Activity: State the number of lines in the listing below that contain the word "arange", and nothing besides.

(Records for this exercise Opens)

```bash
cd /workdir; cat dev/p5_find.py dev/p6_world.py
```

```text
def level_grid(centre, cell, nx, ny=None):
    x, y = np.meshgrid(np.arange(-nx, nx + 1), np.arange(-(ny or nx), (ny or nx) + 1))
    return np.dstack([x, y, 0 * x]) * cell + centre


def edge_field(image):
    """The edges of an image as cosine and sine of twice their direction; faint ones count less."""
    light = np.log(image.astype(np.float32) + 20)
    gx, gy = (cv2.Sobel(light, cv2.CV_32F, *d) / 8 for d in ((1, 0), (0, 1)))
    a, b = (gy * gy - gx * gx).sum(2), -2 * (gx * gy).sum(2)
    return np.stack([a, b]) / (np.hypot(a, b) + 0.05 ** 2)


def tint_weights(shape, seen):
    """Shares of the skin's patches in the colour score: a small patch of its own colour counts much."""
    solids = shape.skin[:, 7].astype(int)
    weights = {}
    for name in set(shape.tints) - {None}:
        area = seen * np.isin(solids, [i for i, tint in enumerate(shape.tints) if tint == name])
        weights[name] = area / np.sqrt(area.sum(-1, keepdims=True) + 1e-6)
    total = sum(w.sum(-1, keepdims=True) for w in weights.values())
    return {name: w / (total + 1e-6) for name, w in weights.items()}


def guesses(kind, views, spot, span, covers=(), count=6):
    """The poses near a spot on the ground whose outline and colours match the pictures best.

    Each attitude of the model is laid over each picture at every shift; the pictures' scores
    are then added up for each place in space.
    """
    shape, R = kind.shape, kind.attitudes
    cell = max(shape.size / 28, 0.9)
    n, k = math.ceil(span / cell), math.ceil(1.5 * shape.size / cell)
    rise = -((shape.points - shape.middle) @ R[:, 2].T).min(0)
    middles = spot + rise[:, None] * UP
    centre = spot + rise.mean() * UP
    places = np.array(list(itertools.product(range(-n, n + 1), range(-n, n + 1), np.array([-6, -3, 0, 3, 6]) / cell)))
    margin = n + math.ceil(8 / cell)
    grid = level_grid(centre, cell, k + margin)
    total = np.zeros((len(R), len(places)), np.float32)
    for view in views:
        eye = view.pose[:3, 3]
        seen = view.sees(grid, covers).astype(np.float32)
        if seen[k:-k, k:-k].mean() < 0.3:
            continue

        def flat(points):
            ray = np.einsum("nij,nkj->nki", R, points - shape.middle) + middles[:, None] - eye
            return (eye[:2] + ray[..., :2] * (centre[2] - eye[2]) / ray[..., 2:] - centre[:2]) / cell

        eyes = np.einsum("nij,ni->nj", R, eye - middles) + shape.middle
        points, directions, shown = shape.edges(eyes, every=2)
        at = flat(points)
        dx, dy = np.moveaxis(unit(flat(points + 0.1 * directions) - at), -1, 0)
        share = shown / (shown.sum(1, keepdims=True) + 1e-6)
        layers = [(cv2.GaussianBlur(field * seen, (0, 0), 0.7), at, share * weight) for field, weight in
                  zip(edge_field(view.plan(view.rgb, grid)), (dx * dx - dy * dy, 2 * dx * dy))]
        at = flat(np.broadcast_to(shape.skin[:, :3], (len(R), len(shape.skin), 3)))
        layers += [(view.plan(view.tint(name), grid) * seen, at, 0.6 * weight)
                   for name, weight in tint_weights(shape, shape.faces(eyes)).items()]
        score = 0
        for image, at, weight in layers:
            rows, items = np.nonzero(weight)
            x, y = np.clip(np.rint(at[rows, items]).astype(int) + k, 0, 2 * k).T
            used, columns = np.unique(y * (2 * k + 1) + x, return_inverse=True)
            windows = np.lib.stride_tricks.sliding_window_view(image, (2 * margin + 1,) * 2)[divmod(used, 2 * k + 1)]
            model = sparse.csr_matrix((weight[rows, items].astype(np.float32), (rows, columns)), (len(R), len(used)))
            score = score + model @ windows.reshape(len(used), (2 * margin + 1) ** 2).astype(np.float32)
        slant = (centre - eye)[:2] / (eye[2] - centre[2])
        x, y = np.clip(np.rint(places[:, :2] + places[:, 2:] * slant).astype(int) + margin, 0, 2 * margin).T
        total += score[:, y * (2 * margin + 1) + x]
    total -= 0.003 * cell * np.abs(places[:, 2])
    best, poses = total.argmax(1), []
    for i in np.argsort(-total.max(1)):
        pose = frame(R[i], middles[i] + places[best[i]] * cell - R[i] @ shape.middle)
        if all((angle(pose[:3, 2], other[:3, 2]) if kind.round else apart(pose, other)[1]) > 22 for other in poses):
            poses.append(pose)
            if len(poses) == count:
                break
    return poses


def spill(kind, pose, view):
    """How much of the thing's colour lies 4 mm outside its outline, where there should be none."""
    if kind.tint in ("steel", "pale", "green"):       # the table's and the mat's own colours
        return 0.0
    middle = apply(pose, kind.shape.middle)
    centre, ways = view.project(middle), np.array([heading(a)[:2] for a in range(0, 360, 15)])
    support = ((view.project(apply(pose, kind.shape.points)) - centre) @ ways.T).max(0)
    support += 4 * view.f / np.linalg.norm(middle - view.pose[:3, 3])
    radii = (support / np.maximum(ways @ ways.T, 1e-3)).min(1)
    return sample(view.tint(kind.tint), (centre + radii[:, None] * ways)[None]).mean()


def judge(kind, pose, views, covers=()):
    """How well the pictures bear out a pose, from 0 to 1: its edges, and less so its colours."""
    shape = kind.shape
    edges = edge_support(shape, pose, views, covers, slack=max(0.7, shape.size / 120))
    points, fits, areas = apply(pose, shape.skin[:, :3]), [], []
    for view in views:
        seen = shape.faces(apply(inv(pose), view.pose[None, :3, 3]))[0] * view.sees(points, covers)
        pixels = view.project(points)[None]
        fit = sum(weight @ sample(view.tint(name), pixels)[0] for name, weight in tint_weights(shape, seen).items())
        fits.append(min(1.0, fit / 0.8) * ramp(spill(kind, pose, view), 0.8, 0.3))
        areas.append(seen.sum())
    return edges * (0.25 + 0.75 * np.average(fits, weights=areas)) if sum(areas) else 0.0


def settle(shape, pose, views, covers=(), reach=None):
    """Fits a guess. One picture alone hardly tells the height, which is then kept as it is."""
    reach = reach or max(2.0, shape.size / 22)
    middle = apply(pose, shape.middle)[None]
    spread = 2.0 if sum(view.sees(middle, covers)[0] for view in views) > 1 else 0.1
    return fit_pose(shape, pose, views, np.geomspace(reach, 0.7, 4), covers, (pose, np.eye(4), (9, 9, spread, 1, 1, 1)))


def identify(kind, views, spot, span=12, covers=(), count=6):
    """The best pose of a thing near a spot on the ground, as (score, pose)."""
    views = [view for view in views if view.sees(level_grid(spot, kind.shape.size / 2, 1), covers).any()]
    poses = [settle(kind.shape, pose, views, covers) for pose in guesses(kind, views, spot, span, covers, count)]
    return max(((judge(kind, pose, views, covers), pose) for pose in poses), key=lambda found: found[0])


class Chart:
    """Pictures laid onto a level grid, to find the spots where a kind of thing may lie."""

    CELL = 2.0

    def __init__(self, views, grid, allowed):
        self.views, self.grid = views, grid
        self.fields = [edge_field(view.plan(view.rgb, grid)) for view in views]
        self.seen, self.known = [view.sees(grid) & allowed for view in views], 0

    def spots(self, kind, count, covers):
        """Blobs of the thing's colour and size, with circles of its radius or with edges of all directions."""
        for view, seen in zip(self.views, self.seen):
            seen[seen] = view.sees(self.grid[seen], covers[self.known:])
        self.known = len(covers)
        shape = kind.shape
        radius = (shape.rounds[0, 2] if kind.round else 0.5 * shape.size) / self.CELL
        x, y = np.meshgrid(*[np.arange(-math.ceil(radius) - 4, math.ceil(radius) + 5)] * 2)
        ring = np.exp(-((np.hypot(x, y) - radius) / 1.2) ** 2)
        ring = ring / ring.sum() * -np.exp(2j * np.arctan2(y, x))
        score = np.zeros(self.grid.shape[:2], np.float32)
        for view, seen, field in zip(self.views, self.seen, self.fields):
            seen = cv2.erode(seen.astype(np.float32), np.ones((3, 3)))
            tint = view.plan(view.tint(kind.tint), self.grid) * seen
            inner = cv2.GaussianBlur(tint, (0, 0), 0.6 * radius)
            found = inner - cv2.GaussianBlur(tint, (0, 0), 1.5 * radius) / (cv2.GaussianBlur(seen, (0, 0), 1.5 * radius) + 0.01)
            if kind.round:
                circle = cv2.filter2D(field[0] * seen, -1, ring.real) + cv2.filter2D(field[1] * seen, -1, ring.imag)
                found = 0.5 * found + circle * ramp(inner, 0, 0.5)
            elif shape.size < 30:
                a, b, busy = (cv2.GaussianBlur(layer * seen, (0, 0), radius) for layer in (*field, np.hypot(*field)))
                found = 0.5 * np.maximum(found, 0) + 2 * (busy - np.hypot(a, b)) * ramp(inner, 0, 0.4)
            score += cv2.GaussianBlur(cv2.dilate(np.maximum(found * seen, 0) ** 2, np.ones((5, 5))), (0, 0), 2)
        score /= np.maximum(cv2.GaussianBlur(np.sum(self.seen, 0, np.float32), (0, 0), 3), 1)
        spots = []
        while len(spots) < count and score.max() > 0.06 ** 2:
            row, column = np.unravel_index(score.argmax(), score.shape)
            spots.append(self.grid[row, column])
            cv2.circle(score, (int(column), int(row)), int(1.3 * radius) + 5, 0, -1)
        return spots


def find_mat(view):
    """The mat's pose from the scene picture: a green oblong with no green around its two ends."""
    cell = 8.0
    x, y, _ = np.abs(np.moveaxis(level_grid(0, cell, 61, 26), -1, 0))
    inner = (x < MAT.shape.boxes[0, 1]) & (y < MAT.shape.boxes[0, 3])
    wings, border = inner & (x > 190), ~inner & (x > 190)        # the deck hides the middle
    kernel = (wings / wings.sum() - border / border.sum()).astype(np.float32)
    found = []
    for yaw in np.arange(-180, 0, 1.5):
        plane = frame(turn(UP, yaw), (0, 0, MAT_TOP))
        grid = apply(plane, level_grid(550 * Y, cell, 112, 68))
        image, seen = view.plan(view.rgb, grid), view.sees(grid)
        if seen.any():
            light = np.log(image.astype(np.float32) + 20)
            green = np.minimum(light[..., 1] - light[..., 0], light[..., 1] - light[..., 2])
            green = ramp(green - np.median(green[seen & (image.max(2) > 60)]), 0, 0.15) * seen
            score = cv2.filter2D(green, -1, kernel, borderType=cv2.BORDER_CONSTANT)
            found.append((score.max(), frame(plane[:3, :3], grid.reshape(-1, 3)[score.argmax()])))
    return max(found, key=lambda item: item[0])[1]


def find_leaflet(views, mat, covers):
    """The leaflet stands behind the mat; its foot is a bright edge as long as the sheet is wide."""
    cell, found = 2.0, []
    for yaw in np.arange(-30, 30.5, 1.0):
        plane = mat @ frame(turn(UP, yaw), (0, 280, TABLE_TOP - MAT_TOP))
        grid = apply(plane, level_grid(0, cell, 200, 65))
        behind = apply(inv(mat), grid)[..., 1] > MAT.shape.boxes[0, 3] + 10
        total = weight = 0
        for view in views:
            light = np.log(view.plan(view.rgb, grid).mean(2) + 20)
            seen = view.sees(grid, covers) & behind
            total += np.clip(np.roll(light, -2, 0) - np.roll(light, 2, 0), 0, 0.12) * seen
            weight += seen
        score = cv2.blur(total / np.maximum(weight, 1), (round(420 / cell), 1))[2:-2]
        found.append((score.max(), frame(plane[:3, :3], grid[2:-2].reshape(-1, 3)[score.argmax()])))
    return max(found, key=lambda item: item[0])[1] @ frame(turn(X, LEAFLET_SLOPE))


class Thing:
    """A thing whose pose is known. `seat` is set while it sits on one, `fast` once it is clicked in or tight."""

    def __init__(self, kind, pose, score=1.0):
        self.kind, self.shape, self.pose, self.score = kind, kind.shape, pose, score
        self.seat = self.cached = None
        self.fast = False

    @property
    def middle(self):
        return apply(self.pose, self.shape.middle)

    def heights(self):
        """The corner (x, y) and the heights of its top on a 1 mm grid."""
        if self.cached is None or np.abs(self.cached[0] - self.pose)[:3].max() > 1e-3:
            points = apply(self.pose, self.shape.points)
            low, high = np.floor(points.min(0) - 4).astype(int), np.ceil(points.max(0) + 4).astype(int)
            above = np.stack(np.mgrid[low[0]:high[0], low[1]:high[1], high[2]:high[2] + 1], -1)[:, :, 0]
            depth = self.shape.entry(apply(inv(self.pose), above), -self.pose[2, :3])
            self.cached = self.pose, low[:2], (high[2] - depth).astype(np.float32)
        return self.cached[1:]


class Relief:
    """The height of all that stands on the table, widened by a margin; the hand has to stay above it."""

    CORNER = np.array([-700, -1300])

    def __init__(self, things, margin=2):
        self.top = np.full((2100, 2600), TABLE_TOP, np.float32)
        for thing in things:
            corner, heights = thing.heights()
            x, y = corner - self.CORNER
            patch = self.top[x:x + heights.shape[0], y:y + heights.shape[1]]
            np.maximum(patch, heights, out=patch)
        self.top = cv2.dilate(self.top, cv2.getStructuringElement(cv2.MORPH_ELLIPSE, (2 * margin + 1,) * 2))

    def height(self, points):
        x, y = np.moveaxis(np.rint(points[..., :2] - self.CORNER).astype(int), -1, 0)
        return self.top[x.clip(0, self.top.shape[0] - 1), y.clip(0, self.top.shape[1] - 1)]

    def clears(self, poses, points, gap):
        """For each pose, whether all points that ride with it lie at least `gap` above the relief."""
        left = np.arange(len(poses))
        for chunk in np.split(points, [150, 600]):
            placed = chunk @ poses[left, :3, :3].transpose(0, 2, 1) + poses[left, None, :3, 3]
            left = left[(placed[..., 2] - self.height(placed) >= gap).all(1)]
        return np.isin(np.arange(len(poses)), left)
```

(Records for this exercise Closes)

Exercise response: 6